How can mortgage brokers compete with increasingly aggressive banks in 2025?

Brokers have a battle on their hands

How can mortgage brokers compete with increasingly aggressive banks in 2025?

As mortgage brokers sharpen their tools for a likely uptick in purchase activity and a renewal wave in the coming 12 months, banks are also gearing up for a busy 2025 – with one of the most competitive markets for years potentially in the cards.

The best rates offered by Canada’s banking giants indicate top lenders are preparing a “super aggressive” approach into the new year, according to Ontario-based broker Tracy Valko (pictured top) of Valko Financial, who told Canadian Mortgage Professional the broker space currently has a battle on its hands to compete with banks on rates.

Brokers continuing to expand market share in that environment next year will be easier said than done – but for Valko, the challenge begins with establishing a value proposition that clearly differentiates the service offered by brokers from that of the banks.

That means a focus on education, education, education, she said. “I think we’re further ahead on that in the broker space,” she told CMP. “Banks are very transactional. It’s just about rates and it’s not so much about the education piece. I think they have a lot more movement with their staffing, so the relationship they build with the clients can be very short-term and I can see that some clients are frustrated with it.

“They want the service. They want the support. They want to know someone’s there. I truly believe in education – I think that can outplay rate by far. You just have to make sure you’re consistent in that messaging.”

Communicating broker value to clients more important than ever

Competing with banks in the year ahead will also mean highlighting to borrowers how the broker space is better equipped to help with their unique financial needs and specific circumstances, according to Valko.

That’s especially relevant in the current market as the type of application and income declaration favoured by Canadian borrowers continues to evolve – even as bank qualification criteria remains strict.

“What’s niche in the broker space is that we have an umbrella of products and opportunities to help people come out of foreclosures, help people that have debts and don’t qualify for the cookie-cutter bank deals,” Valko said.

“You have to remember that bank deals have got to fit in this square peg. There are no exceptions on that.

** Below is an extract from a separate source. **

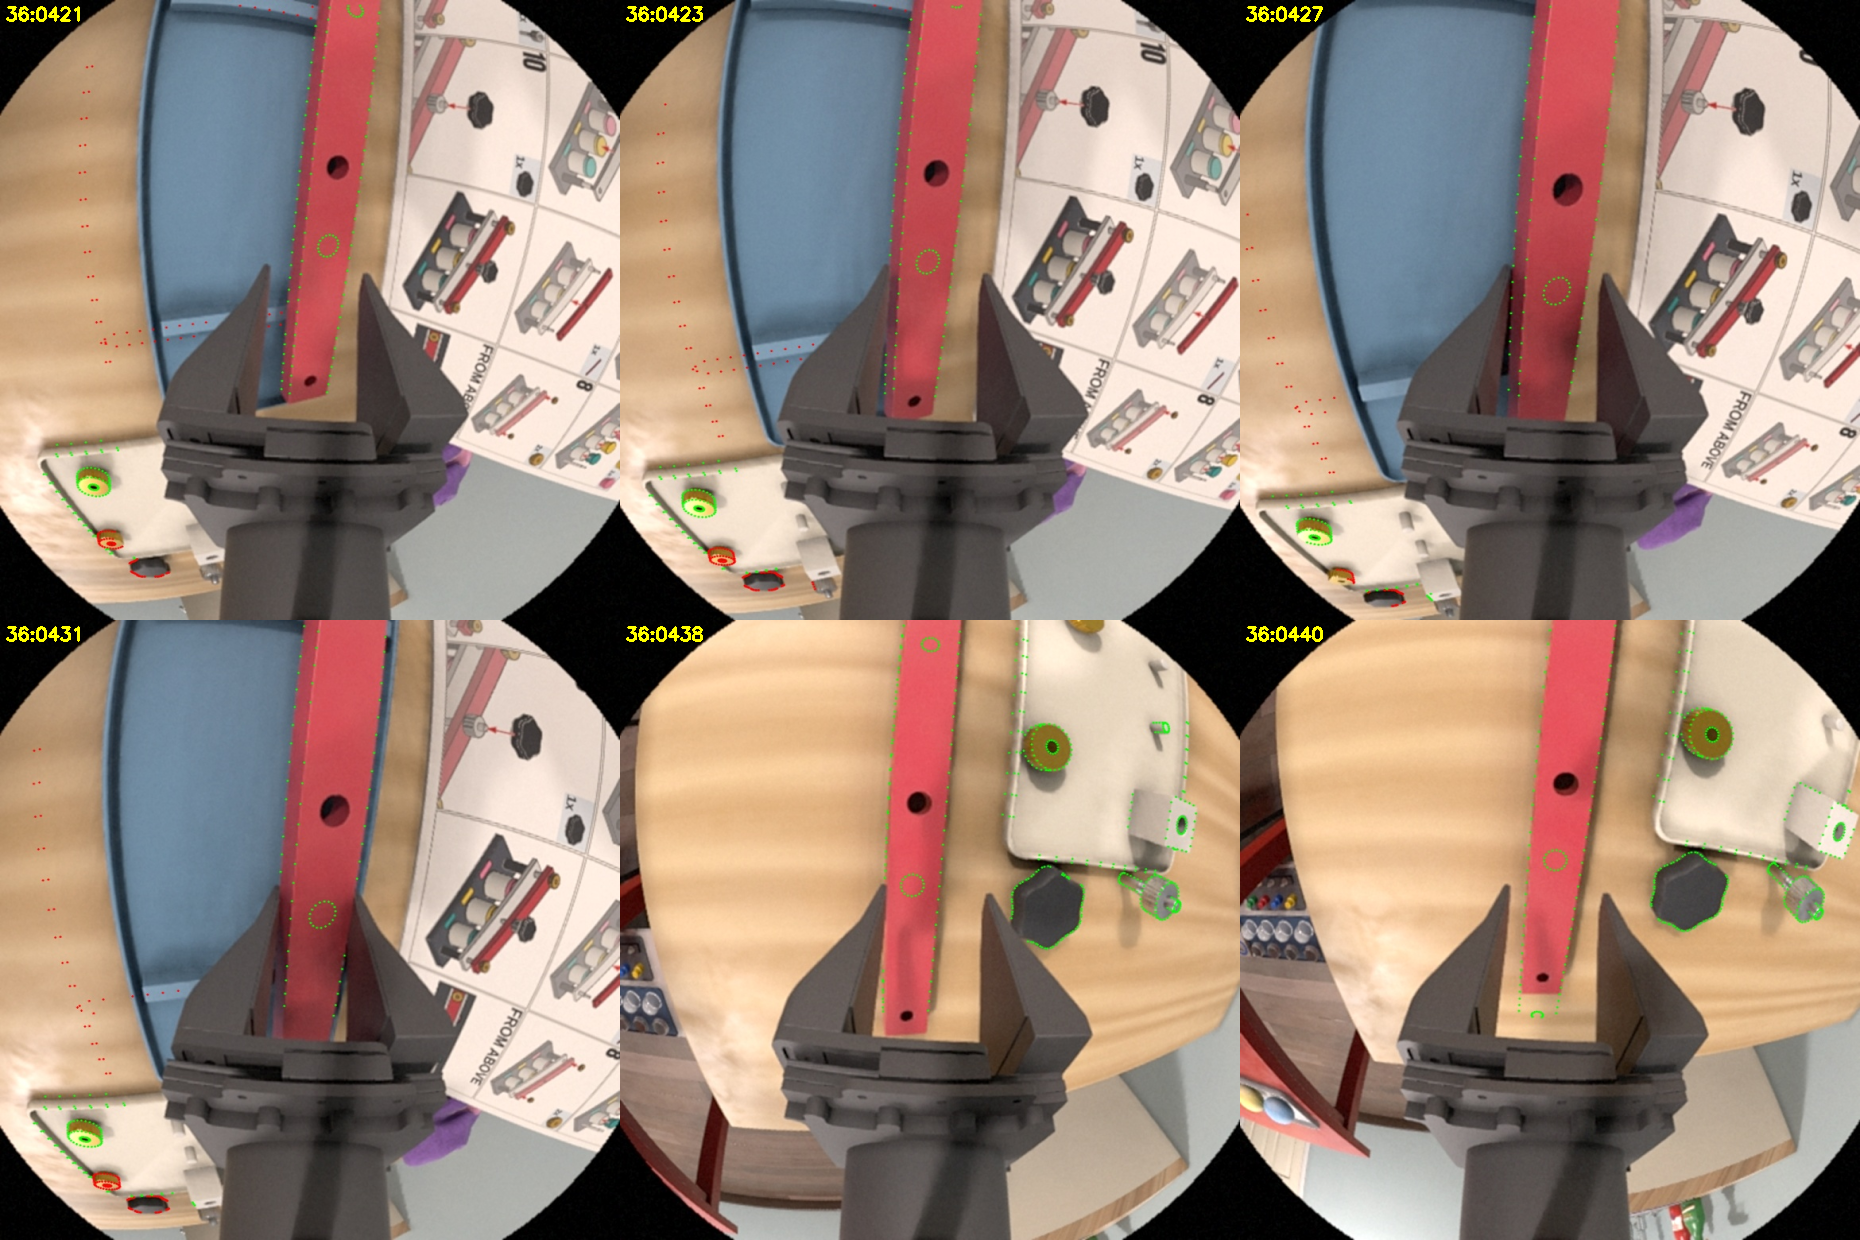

And a lot of people don’t have that type of standard employment and standard credit anymore, so that’s why a broker comes into play.”

Borrowers might naturally gravitate towards the bank as their first choice, but the reality is that many will have little other choice but to seek alternative options because of rigid qualification criteria.

That will work in brokers’ favour and counteract to some extent the better rates on offer from banks, according to Valko. “At the end of the day, the client is going to be appreciative – not only of the experience, but that we actually helped them out and got them into a home,” she said.

“So I think we can’t get frustrated and deflated by these rates that the banks are doing because we have so much to offer as brokers and at the end of the day, if you’re their last choice coming to them, you’re probably going to be the one they’ll stick with because you’re able to find a solution and you’ve given them the opportunity of homeownership.”

Why are borrower types changing – and why is that an opportunity for brokers?

The rise of the gig economy and growing prevalence of self-employed Canadians have been two major trends to impact the mortgage market in recent years, meaning the conventional ways of submitting income declarations for mortgage applications are no longer as common as before.

The bank space has been slow to react to that reality, Valko suggested. “In Canada, [many people have] got multiple jobs to be able to make ends meet,” she said. “A lot of times it’s not permanent, full-time – it’s casual, it’s seasonal, it’s online income. It’s very unique stuff that the banks haven’t conformed to and will not accept that type of income.

“So we have to look at other opportunities in the alternative space. Even some of the monolines have some really good self-employed programs that we can help people get into. And this is where you excel as a broker. You’ve got to know your products, you’ve got to understand, and you’ve got to be able to pivot when you’re speaking to clients.”

Staying attuned to those difficulties some borrowers can face with banks – and being prepared to offer fresh solutions – can be a potent way for brokers to flourish in 2025. “I think that’s going to be a big driver going into the new year. More of the younger generation are not doing just one job,” Valko said.

“They’ve got multiple careers and they’re managing differently. If you can piece that together for them and are able to get them into a mortgage, that’s a huge win.”